A delay in dental students graduating could mean universities being unable to take on new students this year, the British Dental Association has warned.
It follows the announcement that students studying dentistry in Scotland will have to repeat a year after their training was disrupted by Covid.
The students have not been able to gain sufficient clinical experience during the pandemic.
The Scottish government is providing extra bursaries for most students.
The payments will be the equivalent of a student loan award which could be up to £6,750.
Graduation for dental students at Dundee and Glasgow universities will be deferred until summer 2022 with all current year groups repeating the academic year.
The same will happen at Aberdeen but final year students will only be deferred until Christmas.
The British Dental Association Scotland said it could lead to students facing far more competition for training places.
“Delays could leave some universities unable to take on new freshers in 2021, and a much larger group of graduates facing fierce competition for training places,” it said. “Without action, this will translate into major problems for the NHS workforce, that could be felt for years to come.

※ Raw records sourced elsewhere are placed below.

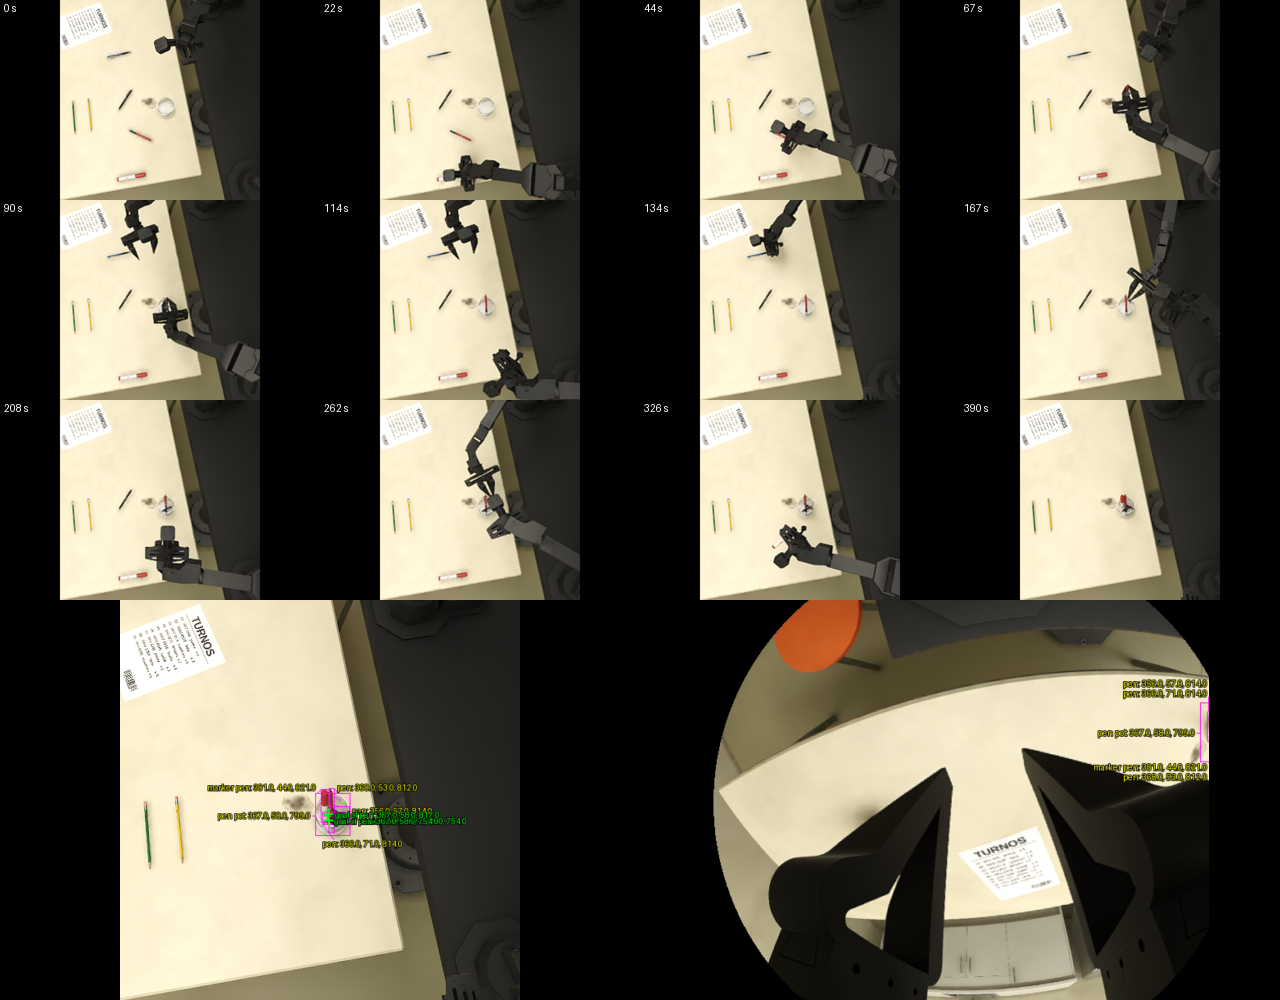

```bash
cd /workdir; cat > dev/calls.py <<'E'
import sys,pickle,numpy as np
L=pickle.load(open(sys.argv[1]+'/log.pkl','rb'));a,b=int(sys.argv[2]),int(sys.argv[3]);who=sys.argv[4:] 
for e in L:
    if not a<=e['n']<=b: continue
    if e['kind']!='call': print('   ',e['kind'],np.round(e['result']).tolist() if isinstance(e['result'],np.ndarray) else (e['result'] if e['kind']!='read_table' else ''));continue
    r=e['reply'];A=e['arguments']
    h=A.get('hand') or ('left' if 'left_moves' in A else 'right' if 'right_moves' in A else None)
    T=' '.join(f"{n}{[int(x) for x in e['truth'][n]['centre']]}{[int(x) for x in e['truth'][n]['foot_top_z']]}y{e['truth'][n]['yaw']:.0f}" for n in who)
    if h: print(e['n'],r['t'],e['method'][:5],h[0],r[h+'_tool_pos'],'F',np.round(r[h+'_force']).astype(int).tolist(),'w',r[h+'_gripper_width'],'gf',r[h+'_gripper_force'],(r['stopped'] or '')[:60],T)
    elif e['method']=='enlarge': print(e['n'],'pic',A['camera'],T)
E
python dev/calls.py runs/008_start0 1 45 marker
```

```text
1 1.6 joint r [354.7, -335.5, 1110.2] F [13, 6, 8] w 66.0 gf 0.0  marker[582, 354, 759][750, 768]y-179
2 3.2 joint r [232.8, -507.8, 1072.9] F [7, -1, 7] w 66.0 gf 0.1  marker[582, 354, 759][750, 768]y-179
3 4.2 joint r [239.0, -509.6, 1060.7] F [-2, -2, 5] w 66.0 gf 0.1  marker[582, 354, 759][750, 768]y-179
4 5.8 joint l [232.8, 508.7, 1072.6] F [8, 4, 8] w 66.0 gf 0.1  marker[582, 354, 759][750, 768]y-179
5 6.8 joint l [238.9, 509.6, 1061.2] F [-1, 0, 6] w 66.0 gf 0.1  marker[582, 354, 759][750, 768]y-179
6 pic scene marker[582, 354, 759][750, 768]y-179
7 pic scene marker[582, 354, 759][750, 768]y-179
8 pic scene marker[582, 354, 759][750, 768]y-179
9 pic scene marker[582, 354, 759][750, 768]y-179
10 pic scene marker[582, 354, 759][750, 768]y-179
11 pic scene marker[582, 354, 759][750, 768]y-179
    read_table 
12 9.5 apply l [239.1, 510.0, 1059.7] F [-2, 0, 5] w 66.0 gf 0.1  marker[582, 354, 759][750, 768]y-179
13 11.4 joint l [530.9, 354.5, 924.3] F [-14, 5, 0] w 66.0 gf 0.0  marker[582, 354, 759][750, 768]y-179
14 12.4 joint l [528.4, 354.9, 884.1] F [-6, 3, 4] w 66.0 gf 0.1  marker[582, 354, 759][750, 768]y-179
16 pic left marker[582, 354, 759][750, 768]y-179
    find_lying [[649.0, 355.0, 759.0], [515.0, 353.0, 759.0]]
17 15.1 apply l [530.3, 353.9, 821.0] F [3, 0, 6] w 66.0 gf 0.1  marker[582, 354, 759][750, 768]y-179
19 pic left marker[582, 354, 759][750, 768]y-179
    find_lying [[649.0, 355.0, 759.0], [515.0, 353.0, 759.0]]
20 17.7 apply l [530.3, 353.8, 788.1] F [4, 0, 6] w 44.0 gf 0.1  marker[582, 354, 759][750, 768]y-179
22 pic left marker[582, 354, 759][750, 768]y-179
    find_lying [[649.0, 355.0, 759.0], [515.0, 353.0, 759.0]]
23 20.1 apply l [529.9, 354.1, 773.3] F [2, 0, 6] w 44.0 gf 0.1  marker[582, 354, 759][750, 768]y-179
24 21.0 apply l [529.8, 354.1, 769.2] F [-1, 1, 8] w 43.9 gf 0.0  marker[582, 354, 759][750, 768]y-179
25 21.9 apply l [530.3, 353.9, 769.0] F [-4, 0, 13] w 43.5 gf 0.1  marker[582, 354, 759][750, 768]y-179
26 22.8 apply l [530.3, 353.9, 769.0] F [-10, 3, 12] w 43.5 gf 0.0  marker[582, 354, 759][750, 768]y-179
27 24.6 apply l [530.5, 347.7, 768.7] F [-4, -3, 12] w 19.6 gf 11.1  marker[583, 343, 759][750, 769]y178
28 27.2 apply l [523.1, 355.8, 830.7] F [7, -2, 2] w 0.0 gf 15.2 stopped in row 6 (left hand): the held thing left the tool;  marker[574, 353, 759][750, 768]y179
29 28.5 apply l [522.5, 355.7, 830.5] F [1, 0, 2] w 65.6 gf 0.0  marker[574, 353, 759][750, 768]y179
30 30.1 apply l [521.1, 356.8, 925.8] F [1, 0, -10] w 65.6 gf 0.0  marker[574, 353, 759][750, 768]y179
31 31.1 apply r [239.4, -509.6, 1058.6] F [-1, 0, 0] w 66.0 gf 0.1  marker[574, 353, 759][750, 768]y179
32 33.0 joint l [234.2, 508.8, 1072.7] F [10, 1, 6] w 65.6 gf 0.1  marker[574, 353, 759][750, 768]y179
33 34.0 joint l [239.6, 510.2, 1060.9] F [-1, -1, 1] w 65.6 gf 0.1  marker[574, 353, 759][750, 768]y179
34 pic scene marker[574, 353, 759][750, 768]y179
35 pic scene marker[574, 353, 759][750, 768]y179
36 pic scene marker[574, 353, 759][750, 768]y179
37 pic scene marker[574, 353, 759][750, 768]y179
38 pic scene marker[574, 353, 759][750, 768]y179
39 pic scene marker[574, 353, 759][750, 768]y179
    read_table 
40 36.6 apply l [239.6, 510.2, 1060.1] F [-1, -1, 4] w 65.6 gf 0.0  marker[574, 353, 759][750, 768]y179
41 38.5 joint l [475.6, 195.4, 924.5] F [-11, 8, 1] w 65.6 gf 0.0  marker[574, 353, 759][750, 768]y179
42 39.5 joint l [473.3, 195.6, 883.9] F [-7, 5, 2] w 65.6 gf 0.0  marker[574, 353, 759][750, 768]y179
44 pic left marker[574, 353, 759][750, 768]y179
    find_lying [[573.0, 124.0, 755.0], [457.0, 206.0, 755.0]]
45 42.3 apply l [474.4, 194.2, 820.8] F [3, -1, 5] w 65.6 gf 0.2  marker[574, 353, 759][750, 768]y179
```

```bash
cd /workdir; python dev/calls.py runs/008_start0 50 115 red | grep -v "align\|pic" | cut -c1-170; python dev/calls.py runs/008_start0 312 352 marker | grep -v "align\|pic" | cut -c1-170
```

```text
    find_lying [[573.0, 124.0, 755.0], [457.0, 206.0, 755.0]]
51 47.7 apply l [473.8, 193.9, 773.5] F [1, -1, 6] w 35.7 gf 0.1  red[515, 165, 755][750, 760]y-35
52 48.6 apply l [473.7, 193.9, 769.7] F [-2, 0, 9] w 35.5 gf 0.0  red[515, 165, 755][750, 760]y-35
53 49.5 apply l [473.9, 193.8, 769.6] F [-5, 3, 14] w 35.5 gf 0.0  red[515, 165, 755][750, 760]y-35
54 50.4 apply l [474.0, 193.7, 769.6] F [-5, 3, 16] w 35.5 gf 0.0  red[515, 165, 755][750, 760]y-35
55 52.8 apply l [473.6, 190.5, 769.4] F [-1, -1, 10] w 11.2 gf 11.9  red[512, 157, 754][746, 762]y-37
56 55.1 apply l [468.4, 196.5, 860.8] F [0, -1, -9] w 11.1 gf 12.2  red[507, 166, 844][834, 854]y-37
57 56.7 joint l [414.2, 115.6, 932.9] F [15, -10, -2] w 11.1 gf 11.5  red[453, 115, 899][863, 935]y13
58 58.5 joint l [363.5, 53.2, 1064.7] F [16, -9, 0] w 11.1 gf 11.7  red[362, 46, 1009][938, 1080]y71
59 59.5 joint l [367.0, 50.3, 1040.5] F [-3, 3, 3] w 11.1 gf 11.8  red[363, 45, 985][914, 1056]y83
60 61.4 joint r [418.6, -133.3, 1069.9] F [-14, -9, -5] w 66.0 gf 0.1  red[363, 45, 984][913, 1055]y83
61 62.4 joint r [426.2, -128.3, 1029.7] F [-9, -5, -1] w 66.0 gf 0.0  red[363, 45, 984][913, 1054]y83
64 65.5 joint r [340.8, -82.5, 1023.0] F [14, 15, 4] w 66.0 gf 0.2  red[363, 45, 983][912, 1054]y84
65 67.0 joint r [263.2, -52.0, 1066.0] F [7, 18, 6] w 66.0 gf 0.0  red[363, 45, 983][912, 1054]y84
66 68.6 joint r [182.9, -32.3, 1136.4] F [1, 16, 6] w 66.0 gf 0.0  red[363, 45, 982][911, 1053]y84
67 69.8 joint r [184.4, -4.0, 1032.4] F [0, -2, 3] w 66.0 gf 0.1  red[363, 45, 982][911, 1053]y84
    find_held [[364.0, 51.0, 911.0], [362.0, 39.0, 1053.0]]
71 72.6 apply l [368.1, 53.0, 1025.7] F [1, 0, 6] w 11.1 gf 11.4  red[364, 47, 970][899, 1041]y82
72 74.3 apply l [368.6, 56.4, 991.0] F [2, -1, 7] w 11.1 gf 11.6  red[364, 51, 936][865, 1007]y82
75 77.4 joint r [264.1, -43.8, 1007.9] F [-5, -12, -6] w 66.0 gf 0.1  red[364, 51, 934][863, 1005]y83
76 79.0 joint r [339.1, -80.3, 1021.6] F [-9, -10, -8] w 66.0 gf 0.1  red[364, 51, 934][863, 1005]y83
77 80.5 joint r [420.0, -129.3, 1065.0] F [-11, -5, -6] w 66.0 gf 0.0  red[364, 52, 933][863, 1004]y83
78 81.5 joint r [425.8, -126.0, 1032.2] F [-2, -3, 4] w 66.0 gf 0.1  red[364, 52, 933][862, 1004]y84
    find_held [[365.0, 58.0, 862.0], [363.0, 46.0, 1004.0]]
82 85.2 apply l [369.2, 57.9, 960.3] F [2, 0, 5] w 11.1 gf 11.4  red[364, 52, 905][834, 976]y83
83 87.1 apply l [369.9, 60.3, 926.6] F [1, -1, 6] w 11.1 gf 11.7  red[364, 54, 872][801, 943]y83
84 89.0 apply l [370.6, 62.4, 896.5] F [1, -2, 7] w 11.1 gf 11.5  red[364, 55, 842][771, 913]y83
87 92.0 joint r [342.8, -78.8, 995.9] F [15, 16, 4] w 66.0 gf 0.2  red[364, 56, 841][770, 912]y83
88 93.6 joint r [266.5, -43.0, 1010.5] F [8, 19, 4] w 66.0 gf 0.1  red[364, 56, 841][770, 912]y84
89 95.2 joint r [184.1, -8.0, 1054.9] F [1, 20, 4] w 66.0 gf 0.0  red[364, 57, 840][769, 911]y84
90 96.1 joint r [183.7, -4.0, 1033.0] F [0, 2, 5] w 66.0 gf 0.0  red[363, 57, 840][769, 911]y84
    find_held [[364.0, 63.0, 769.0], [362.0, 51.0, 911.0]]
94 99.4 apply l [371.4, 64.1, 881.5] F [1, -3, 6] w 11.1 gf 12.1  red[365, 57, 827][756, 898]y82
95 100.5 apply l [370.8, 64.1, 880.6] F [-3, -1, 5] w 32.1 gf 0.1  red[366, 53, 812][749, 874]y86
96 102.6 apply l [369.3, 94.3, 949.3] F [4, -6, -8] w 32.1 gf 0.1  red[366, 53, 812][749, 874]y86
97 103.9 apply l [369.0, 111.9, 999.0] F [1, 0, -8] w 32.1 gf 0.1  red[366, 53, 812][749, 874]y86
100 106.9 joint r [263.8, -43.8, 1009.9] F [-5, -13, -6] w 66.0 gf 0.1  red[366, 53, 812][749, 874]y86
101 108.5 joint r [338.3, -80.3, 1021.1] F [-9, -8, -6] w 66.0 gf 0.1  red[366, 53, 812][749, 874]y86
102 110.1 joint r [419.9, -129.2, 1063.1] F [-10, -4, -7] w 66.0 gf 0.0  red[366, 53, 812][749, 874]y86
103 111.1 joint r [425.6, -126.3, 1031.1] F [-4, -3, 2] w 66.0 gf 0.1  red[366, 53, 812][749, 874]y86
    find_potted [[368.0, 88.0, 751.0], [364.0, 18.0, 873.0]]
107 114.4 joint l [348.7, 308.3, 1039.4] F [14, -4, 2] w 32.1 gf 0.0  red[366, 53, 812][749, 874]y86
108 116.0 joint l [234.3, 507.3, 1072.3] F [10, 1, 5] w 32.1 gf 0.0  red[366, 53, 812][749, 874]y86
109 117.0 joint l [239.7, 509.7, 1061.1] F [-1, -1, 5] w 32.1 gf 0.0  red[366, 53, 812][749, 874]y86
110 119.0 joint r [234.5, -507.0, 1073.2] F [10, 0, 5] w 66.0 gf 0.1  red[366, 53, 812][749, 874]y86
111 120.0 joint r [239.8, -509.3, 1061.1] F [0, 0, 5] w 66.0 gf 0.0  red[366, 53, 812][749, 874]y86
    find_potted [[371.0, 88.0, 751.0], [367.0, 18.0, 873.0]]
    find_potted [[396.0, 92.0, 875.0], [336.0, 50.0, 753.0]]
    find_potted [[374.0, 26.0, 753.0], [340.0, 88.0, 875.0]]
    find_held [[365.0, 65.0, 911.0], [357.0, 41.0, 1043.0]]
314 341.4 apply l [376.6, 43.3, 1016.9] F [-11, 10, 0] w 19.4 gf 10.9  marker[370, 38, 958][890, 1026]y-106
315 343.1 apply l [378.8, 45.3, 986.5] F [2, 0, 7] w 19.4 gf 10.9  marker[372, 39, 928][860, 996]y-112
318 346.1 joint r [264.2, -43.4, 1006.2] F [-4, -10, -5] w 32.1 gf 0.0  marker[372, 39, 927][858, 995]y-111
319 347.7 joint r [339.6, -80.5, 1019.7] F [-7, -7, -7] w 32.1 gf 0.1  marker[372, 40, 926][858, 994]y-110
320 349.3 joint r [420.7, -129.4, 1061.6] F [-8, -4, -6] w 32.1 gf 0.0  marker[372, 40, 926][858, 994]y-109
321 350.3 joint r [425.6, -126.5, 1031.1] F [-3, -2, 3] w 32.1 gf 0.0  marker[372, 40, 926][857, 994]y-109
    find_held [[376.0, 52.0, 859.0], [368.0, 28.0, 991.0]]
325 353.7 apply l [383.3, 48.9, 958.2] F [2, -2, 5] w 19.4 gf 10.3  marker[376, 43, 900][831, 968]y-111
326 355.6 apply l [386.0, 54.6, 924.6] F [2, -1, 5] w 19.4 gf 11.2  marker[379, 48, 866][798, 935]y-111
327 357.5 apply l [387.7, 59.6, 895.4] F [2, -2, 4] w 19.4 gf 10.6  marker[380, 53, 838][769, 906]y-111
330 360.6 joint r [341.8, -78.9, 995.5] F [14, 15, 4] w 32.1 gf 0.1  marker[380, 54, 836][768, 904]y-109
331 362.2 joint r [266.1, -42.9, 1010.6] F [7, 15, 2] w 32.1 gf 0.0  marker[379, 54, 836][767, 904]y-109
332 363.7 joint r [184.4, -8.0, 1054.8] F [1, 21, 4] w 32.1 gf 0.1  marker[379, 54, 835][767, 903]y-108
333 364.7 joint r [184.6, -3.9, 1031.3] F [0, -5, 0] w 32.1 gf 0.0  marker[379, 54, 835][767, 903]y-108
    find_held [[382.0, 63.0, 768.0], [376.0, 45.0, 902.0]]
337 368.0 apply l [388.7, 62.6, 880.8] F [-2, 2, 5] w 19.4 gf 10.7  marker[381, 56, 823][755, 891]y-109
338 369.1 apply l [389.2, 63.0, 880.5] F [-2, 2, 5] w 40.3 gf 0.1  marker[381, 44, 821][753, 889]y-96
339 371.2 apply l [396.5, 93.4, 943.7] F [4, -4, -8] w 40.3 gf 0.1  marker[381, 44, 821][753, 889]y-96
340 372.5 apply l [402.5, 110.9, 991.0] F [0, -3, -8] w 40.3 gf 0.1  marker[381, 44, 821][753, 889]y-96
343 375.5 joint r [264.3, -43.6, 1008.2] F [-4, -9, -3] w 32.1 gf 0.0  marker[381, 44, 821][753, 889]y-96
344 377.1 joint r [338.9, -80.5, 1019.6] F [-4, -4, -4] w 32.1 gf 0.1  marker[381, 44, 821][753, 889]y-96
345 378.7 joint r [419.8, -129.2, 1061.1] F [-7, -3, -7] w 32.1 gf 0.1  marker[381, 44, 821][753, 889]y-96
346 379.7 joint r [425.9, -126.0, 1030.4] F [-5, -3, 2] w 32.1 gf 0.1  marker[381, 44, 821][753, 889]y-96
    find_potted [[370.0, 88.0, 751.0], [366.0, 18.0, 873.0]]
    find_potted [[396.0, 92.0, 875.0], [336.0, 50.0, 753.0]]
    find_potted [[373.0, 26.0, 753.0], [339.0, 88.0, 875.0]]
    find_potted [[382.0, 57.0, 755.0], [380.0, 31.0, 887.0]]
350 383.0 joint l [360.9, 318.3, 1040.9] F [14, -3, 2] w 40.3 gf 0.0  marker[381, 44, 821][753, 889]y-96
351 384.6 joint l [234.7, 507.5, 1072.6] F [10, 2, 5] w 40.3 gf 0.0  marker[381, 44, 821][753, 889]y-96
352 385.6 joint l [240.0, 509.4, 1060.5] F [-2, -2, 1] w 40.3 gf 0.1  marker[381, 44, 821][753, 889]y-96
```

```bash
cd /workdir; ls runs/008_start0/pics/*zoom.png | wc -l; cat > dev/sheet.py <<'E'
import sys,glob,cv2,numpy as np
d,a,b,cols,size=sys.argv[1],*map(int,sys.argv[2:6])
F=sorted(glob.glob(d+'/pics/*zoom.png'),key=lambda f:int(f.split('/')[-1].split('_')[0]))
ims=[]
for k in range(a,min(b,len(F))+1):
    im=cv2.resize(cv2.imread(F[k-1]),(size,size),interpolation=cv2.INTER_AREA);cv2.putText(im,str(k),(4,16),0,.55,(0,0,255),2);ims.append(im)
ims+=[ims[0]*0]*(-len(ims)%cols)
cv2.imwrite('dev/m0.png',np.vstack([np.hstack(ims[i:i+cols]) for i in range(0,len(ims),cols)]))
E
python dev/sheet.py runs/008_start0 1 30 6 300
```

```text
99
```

“Covid is set to widen already unacceptable oral health inequalities. The Scottish government has a responsibility to ensure the next generation of dentists get the support they need.”
Scotland’s dental schools previously said students had not been able to gain sufficient clinical experience of aerosol generating procedures (AGPs) which can result in droplets being thrown into the air, creating the potential for Covid-19 to spread.
AGPs, involving the use of high-speed instruments, represent the majority of dental treatments.
Final year dental student ‘wouldn’t have felt safe’ beginning work this year
Savannah Joyce, 28 and from Orkney, is a final year dental student.
She will now have to repeat her final year – but she said she knew the decision was coming.
But, the reality was still overwhelming.
“Everybody in our year understands that patient safety is priority, and despite being disheartened we all agree it’s the right decision,” she said.
She conceded that the dental school being closed “did have quite an impact” on learning, as practical work was not possible.
And there had been a financial impact too – she ran out of money this year, and had to take on a job alongside her degree. “Without the promise of support, I wouldn’t have been able to stay on,” she said.
Ms Joyce said she said she was prepared for and an advocate of the decision.
“I wouldn’t have felt safe going out his year. Covid has impacted us so much – we’ve had far less clinical experience so I’m glad that it’s extended.
“We are all very accepting of the decisions,” she added.
Lindsay Milton, who owns a practice on the south side of Glasgow and is a member of the British Dental Association, told BBC Scotland dental schools were looking at whether they would need to avoid taking in new first-year students until the backlog was cleared.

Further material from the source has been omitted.